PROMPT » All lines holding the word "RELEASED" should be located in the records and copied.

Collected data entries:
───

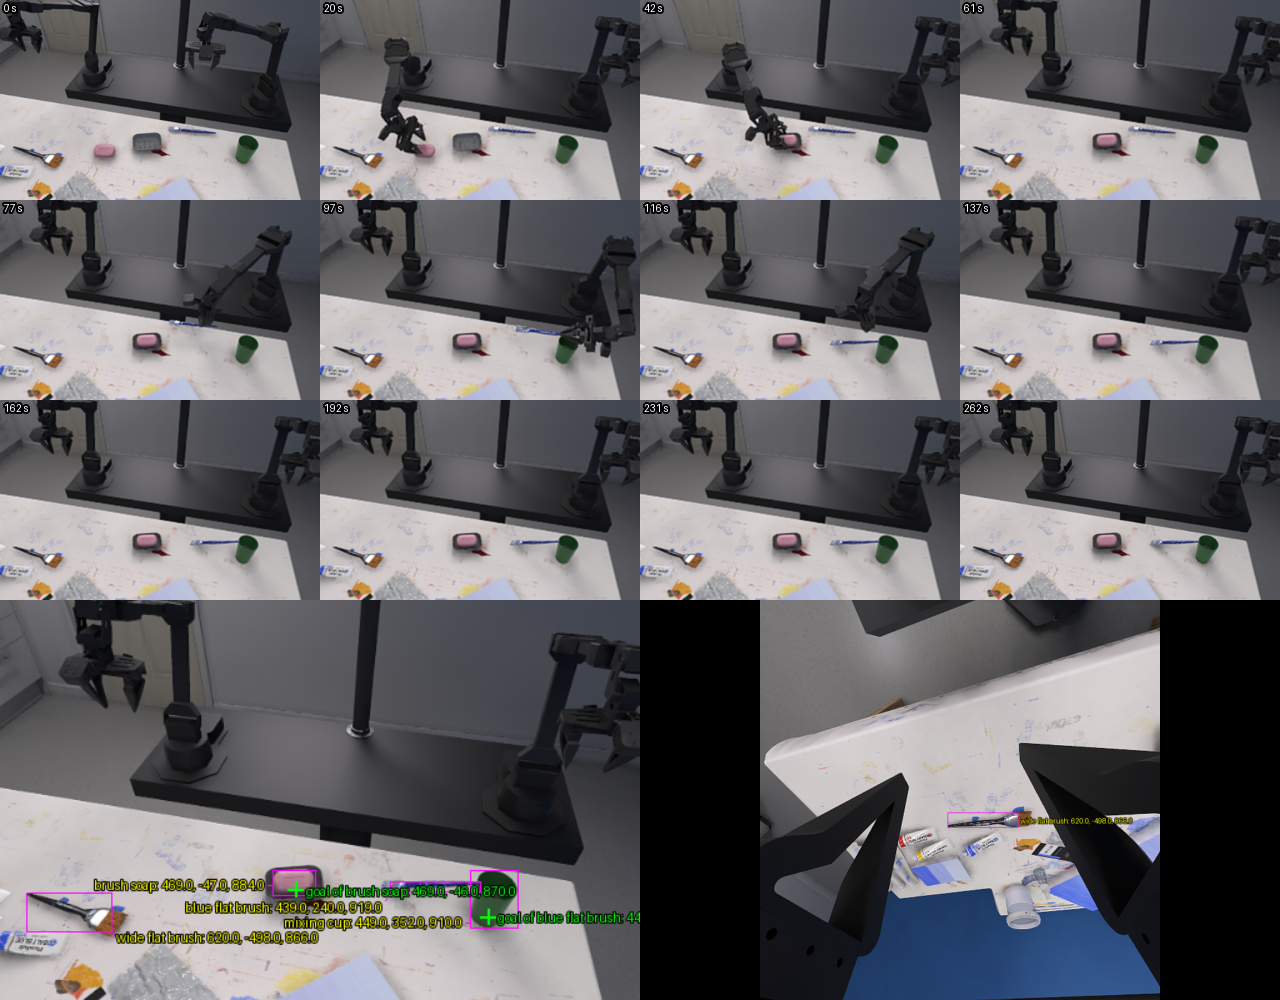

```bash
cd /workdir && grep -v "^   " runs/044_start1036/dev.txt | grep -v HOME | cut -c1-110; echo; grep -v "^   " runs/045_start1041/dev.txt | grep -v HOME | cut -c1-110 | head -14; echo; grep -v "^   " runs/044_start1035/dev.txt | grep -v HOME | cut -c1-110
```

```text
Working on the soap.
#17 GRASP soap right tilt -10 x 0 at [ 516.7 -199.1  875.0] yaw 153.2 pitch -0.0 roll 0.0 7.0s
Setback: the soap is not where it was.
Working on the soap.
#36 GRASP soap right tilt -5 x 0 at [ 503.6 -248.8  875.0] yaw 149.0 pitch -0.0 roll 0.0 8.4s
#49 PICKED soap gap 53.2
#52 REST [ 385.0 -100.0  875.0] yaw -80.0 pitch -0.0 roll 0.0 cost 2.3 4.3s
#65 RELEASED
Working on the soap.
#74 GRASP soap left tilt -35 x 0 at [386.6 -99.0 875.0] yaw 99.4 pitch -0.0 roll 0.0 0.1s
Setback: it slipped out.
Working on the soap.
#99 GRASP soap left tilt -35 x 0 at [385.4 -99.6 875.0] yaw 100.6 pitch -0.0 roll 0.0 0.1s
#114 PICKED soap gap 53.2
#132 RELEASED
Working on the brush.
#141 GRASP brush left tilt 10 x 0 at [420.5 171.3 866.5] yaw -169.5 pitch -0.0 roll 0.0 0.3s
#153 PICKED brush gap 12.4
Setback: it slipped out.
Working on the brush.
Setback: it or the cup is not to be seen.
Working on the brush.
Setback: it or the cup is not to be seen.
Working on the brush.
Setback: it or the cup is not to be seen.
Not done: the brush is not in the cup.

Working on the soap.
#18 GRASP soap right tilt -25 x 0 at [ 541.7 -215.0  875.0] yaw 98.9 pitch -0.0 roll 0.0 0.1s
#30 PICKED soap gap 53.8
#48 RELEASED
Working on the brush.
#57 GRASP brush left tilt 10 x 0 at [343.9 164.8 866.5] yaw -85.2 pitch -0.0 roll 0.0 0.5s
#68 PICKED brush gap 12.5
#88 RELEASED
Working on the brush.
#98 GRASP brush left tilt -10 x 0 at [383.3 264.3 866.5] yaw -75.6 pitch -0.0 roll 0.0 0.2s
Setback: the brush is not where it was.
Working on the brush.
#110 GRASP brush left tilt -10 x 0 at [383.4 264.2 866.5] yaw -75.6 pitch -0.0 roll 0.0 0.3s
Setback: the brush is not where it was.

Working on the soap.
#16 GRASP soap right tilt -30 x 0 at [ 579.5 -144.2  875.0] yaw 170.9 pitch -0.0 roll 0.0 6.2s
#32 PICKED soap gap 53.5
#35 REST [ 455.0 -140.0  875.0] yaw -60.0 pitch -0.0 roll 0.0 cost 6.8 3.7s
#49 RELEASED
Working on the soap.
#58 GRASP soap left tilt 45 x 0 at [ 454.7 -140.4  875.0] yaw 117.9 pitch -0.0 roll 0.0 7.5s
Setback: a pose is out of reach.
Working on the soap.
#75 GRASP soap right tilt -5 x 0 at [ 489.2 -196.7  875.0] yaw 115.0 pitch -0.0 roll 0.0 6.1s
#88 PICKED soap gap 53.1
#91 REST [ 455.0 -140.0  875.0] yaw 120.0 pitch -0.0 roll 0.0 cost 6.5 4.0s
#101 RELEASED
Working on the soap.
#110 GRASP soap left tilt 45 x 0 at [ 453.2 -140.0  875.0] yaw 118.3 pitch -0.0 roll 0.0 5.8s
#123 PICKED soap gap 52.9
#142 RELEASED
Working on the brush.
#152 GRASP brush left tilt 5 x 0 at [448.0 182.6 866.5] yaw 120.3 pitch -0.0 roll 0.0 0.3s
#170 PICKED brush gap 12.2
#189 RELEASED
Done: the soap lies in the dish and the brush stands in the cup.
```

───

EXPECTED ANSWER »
#65 RELEASED
#132 RELEASED
#48 RELEASED
#88 RELEASED
#49 RELEASED
#101 RELEASED
#142 RELEASED
#189 RELEASED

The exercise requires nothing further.